Un frisson dans la nuit par ChrisBur
"Play Misty for Me" : le minimalisme selon Clint Eastwood, ou "la méthode du ver coupé qui se tortille, trois minutes avant qu'on ne le grille au barbecue" : comment ébaucher une romance en pointillé, et parallèlement, quelque chose de très, très hard, le tout sans jamais avoir l'air d'y toucher, quand on sait par avance qu'on va se retrouver dans le collimateur des journalistes, et que tout le monde vous attend au tournant ...
Un film, rappelons-le, c'est avant tout une histoire de désir. Sous les apparences d'une intrigue prétexte, l'intérêt qu'on peut porter à ce petit film tient principalement à la limitation (lancinante) d'un désir de cinéma, tel que l'exprime le réalisateur, désir bridé tout à la fois par un budget réduit et le souci de "faire du fauteuil", sans trop choquer quiconque. De ce point de vue, "Play Misty for Me" est paradoxalement un récit en demi-teintes, lequel finalement suggère beaucoup, mais parle peu.
D'un bout à l'autre du récit, on reste donc dans le domaine du rêve, des chiens de faïence et du méta-discours. Toujours vissée, toujours recadrée, la narration - placée ici sous haute surveillance - ne demande qu'une chose : ruer dans les brancards, tout en refusant de plonger dans des transgressions dont Eastwood pressent qu'elle resteront toujours de pure forme, s'agissant d'un film "West Coast". En conséquence, le film aligne les signes du possible, les signes du souhaitable, les signes de l'impensable, tout ceci avec un maximum de bonne volonté.

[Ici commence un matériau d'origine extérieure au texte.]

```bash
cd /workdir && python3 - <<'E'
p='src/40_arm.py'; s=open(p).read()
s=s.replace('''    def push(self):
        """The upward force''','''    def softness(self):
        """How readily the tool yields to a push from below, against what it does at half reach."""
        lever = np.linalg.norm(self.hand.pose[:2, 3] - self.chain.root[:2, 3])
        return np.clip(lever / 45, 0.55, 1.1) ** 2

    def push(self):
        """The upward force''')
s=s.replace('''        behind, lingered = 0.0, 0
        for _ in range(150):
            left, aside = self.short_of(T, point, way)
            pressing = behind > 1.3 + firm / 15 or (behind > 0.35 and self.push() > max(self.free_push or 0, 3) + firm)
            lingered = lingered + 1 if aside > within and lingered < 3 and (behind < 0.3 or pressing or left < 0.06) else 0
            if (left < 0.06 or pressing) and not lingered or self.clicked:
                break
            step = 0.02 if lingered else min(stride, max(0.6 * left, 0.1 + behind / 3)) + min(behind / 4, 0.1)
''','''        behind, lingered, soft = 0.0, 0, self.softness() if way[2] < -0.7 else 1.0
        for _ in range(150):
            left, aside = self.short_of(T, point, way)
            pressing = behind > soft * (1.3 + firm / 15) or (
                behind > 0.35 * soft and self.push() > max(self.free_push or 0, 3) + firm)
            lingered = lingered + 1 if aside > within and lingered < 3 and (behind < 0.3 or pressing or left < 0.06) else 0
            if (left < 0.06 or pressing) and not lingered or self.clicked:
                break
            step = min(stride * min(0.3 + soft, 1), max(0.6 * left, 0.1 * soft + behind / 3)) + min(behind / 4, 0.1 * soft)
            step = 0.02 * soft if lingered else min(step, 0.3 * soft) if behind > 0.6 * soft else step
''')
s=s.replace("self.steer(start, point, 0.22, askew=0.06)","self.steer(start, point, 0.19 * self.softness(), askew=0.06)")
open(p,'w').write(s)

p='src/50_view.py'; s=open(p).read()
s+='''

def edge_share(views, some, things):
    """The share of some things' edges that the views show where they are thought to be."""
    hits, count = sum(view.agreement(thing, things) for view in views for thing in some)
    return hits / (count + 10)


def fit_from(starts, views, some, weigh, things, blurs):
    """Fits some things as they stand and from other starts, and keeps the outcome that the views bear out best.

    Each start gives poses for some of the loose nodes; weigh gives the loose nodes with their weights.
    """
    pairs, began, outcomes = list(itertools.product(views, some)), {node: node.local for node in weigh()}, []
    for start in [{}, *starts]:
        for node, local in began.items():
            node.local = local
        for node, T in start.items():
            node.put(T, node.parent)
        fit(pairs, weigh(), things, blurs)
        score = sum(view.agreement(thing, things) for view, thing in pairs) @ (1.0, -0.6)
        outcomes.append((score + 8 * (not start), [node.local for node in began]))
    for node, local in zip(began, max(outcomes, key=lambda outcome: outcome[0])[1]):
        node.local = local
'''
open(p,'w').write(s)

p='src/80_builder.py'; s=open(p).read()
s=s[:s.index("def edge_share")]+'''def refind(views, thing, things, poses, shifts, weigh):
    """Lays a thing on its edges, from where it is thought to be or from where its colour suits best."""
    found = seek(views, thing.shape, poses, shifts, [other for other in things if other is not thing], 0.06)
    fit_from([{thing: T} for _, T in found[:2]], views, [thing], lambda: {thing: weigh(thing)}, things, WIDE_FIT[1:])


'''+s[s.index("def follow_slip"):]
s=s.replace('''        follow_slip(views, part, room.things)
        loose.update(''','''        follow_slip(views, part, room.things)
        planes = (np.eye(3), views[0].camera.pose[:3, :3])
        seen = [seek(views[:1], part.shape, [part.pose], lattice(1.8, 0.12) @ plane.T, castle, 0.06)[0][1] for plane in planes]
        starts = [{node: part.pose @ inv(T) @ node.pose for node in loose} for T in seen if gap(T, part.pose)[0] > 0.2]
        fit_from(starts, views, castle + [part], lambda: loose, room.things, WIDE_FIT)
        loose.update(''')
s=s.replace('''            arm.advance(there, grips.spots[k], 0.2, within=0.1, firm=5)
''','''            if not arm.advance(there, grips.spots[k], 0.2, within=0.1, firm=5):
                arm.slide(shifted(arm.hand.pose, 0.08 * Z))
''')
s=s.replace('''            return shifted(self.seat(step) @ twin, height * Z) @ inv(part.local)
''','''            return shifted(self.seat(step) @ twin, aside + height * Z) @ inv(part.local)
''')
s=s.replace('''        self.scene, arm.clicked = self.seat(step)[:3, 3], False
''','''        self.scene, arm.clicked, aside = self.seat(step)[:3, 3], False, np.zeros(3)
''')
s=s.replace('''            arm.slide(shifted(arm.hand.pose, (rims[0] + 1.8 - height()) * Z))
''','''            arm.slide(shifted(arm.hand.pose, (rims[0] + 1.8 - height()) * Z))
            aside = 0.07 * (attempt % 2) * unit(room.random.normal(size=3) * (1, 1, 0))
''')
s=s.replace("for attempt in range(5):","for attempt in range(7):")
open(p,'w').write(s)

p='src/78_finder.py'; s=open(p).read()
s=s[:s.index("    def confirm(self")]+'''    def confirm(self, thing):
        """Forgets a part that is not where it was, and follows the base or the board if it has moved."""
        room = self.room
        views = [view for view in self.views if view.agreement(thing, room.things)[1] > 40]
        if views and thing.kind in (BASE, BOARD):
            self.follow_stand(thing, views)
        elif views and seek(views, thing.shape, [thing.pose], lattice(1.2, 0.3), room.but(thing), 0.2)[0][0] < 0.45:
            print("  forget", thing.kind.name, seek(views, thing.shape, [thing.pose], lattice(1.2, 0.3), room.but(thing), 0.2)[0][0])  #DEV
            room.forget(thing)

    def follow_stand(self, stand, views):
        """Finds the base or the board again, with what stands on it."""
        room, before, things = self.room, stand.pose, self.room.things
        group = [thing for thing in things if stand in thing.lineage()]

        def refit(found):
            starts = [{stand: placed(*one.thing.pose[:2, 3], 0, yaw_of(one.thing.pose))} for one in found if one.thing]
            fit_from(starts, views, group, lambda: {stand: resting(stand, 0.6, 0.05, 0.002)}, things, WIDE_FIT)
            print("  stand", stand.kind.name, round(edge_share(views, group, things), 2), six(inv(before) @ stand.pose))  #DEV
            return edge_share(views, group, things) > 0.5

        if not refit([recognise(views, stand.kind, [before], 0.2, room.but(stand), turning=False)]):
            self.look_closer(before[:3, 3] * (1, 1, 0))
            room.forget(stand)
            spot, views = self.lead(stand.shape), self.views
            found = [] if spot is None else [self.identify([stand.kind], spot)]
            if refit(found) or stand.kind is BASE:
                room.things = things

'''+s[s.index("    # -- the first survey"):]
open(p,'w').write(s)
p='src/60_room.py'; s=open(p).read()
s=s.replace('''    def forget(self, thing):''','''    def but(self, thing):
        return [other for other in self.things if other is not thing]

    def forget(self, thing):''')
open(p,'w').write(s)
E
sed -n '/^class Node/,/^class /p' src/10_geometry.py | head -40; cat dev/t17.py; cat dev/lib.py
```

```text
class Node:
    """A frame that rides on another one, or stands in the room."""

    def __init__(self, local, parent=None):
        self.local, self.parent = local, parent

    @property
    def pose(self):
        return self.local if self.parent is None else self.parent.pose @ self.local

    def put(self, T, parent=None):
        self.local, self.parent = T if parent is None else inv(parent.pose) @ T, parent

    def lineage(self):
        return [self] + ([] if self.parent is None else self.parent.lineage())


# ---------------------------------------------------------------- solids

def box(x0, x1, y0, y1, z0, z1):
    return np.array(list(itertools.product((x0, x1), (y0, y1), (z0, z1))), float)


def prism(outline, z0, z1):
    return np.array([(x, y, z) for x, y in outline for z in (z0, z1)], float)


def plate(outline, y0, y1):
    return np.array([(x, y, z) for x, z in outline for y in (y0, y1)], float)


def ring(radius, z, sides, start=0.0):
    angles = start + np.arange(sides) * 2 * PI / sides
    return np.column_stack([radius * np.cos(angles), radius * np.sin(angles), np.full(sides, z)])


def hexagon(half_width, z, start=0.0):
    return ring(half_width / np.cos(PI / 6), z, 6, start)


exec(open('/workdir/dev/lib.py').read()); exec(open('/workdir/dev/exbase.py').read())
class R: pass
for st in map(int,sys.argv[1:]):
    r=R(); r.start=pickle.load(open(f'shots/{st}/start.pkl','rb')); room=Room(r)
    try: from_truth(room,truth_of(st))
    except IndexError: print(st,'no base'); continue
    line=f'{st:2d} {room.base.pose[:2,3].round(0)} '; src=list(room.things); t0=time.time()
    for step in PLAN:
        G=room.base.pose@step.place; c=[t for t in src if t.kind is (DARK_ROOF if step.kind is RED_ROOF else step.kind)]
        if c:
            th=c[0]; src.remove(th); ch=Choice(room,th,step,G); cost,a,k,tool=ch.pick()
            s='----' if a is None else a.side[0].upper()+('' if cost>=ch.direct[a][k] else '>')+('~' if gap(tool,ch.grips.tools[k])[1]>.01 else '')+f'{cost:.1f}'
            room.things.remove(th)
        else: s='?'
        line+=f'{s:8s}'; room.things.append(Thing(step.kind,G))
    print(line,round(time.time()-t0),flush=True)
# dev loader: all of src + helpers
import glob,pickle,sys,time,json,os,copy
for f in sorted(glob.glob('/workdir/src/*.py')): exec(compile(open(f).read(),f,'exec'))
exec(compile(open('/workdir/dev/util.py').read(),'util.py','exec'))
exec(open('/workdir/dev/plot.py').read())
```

Afficher, le film ne fait d'ailleurs que cela : pour signaler l'impensé radical, rien ne vaut une chemise fluo à col ouvert et l'une de ces bonnes vieilles nanas psychotiques, placée en embuscade dans le décor ... Dans le même temps, et fort curieusement, Eastwood refuse tout à la fois les solutions narratives efficaces - mais simplistes - chères à John Carpenter, et cette théâtralité brutale, hyperfigurative, qui trouvera à s'exprimer (plus tard) chez De Palma. En cela Clint Eastwood se montre bon disciple d'un cinéma "juste milieu" efficace et faussement simple, à la manière de Don Siegel.
Placé à la croisée des chemins, le spectateur non averti se retrouve donc confronté à une entreprise de maximisation sous contraintes, ce qu'on appelle là-bas un film "indépendant".
Très indirectement, le film tente d' indiquer ce qu'il convient de faire, de ne pas faire, quand on est auteur/acteur/réalisateur, qu'on tourne son premier film et que l'essentiel, c'est : comment éviter les coups, ceux de la critique new-yorkaise, ceux des camionneurs sur la route d'Oakland. Pour cette très mauvaise raison (hautement cinéphilique ?) "Play Misty for Me" est l'un des rares films de Clint Eastwood que j'apprécie vraiment.